I miss her so much. It doesn’t help to think about that right now, though, when I’m already throwing myself a pity party in a soulless hotel between job interviews. I can’t succumb to that kind of magical thinking. If I could hug her just one more time …
My phone lights up with an incoming video chat from Weston, and I grab it like the lifeline that it is. I accept the call, and his handsome face comes into view. He’s grinning at me. “Abbi! What’s shakin’?”
“Nothing much.” I drink in his smile and his eyes that crinkle in the corners when he’s joking around. And the tightness inside my chest begins to lift. “What’s it like flying with the hockey team?”
“Noisy,” he says. “And when somebody says something asinine, you’re embarrassed because he’s wearing the same damn jacket you are.”
“That’s irritating,” I agree. “All the asinine things people blamed me for today were things I said myself.”
He winces. “Interviews went that well, huh?”
“It’s just hard to stand out in a crowd. Apparently the investment bank takes a tenth of the people who apply. I thought if they were flying me here, that meant I had a chance.”
“You do have a chance,” he points out.
“I guess.” But I realize now that I was unprepared. I thought terrific grades and a willingness to work hard were all that I needed to show. But I’d overheard some interviewees throwing around opinions about the GDP and the yield curve and equity derivatives. I know what all those things are, but I don’t have opinions about them.
I just didn’t understand how it all worked. And now I am blue.
“How about that other bank?” he asks.
“Oh, it was… interesting.” I picture the round-faced man who’d sat across from me at that other interview. “The guy kept staring at my chest, and it threw me off.”
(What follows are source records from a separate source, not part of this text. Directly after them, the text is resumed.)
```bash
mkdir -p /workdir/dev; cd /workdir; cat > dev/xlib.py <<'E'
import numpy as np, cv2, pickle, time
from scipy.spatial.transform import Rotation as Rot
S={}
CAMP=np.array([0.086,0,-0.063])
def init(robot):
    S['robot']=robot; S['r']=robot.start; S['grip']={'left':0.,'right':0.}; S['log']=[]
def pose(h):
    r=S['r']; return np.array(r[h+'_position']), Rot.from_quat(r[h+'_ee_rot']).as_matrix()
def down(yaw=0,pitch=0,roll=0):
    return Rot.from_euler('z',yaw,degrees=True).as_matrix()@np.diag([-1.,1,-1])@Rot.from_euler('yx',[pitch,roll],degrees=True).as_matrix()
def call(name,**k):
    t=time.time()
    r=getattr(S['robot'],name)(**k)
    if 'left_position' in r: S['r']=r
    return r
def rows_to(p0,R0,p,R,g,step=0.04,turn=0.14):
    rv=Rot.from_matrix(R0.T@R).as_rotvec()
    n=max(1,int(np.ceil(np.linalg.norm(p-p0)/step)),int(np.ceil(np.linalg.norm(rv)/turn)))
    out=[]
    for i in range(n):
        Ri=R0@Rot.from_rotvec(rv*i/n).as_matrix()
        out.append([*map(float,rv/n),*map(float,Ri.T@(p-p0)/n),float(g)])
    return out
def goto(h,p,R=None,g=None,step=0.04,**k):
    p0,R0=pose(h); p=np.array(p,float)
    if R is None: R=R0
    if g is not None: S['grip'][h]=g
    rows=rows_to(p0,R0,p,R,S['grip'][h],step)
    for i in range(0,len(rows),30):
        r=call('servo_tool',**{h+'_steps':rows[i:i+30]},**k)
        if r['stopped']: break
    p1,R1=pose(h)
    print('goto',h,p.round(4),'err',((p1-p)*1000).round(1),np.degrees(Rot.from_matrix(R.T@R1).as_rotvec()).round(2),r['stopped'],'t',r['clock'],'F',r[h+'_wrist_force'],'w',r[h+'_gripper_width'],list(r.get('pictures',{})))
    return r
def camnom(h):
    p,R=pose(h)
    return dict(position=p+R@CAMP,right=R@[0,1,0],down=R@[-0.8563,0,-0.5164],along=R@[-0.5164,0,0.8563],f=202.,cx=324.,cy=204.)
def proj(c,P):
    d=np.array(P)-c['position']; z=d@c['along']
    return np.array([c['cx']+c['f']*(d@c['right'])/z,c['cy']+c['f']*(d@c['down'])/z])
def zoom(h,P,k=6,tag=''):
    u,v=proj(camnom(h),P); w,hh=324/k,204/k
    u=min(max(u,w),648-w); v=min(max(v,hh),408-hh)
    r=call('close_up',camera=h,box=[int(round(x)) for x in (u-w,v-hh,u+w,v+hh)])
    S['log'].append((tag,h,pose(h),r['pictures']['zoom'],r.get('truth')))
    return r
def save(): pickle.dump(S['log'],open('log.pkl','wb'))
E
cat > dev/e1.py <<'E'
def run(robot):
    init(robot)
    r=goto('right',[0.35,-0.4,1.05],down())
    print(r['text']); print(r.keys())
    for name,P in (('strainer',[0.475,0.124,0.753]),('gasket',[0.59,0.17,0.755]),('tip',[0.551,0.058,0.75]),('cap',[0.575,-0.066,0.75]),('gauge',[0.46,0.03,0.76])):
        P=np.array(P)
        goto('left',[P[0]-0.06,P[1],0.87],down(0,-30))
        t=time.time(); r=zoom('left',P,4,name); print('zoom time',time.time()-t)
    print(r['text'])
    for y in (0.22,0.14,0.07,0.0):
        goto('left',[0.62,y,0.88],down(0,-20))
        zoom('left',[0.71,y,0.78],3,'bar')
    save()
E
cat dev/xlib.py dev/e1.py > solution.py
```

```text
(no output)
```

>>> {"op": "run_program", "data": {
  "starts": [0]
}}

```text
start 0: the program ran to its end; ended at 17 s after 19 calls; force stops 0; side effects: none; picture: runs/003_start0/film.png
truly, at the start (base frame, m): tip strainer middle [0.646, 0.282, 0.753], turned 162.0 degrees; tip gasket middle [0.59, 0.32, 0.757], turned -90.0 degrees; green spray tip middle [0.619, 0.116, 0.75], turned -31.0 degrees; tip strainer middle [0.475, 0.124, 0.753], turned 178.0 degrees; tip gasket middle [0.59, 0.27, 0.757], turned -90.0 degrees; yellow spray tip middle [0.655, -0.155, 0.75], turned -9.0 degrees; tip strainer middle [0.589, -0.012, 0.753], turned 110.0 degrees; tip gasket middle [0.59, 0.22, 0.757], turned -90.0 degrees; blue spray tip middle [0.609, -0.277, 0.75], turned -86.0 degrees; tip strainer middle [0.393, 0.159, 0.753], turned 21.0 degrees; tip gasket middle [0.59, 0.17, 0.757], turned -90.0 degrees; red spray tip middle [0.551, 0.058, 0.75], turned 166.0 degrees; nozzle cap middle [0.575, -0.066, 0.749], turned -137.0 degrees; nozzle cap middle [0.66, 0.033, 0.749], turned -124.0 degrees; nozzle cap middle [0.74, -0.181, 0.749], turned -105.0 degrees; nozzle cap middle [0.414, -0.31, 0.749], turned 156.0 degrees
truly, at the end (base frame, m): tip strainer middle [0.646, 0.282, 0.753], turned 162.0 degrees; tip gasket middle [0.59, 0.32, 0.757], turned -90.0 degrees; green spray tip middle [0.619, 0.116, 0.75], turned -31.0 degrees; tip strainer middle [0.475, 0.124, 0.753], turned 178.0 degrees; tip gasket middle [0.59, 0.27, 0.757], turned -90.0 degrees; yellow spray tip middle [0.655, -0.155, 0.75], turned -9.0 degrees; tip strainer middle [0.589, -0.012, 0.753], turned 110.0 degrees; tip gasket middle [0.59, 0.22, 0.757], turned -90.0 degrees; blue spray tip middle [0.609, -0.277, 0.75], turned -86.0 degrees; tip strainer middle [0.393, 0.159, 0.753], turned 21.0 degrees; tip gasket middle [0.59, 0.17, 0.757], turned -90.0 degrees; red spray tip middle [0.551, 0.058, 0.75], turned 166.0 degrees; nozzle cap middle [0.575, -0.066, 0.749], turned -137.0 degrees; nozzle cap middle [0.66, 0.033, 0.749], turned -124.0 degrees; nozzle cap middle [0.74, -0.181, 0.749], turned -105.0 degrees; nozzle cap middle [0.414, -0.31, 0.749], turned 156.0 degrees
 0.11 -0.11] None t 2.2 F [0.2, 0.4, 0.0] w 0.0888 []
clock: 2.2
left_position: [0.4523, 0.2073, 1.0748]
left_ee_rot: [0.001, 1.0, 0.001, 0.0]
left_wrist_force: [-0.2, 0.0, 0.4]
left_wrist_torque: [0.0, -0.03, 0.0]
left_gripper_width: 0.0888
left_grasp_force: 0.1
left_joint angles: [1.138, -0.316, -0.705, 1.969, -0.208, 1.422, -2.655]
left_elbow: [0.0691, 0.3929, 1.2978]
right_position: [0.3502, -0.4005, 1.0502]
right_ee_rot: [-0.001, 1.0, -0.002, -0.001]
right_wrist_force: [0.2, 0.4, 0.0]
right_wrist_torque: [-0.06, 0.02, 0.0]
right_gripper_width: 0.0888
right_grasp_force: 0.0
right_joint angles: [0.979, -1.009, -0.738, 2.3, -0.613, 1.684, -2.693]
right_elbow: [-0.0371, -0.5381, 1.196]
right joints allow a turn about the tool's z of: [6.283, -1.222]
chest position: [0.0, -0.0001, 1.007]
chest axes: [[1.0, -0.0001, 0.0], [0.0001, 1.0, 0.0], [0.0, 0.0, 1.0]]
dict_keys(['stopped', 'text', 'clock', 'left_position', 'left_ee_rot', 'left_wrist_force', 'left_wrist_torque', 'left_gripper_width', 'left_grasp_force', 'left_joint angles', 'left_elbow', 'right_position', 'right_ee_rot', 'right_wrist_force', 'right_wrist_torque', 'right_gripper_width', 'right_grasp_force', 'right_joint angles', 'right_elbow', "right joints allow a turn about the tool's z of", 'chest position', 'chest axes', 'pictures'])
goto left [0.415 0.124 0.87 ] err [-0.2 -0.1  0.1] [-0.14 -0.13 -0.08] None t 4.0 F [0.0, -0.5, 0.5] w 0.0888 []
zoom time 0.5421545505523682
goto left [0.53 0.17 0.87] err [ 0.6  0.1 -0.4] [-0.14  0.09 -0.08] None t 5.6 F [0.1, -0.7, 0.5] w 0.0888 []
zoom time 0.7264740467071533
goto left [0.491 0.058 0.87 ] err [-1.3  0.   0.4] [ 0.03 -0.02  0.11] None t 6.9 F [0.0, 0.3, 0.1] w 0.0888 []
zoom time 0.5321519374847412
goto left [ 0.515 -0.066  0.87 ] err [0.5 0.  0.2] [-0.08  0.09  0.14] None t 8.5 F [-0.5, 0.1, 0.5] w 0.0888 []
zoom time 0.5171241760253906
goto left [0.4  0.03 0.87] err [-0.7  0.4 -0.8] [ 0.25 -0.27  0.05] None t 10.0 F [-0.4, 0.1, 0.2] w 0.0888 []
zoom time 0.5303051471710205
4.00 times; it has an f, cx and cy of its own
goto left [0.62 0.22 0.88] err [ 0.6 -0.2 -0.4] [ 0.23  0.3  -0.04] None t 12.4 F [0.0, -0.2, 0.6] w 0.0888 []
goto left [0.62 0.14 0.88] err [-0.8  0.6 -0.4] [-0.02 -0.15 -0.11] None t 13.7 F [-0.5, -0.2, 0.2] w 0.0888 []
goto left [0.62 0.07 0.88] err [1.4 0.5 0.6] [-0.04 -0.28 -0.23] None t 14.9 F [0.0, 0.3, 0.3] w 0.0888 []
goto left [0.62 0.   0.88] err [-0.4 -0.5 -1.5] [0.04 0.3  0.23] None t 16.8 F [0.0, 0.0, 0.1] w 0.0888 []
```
Weston groans. “I’m sorry.”
“It’s fine,” I mumble. Because I hadn’t done that well otherwise. The man had asked me why I wanted to work in mortgage origination. You’d think I would have seen that one coming. But I’d gone blank for a second, as his eyes took another trip to the open button on my blouse.
The truth is that I don’t have strong feelings about mortgage origination, either. Everyone needs a home to live in , I’d said eventually. It seems like a compassionate kind of banking .
“Let’s just say I’m hoping that tomorrow’s interviews go better. But enough about me.” I squint at the screen. Behind a shirtless Weston is a white tile wall. His tattoos stand out in the bright light. “Where are you right now? It almost looks like you’re in?—”
“The bathtub!” he says gleefully. “I’m giving my roommate some privacy.”
“Why?” I blurb. “Wait, never mind. Maybe I don’t need to know.”
He chuckles. “He’s just talking to his girl on the phone. Or at least that’s all they were doing when I left. Now that I think about it, I should probably be afraid to leave this bathtub.”
“I thought you guys would be partying in the lobby.”
“No way,” he says. “Coach is very firm with his curfew on game night. Once a year somebody sneaks out and does something stupid. And then they usually get caught. It ain’t pretty. But some people have to learn lessons the hard way.”
I smile at the tiny screen, and feel lighter. Weston is like sunshine on a cloudy day. “Tell me one dumb thing that somebody did.”
“Well, one time—during spring playoffs—there was a Dutch women’s field hockey team staying in the same hotel…”
I start smiling again before he’s even finished the sentence.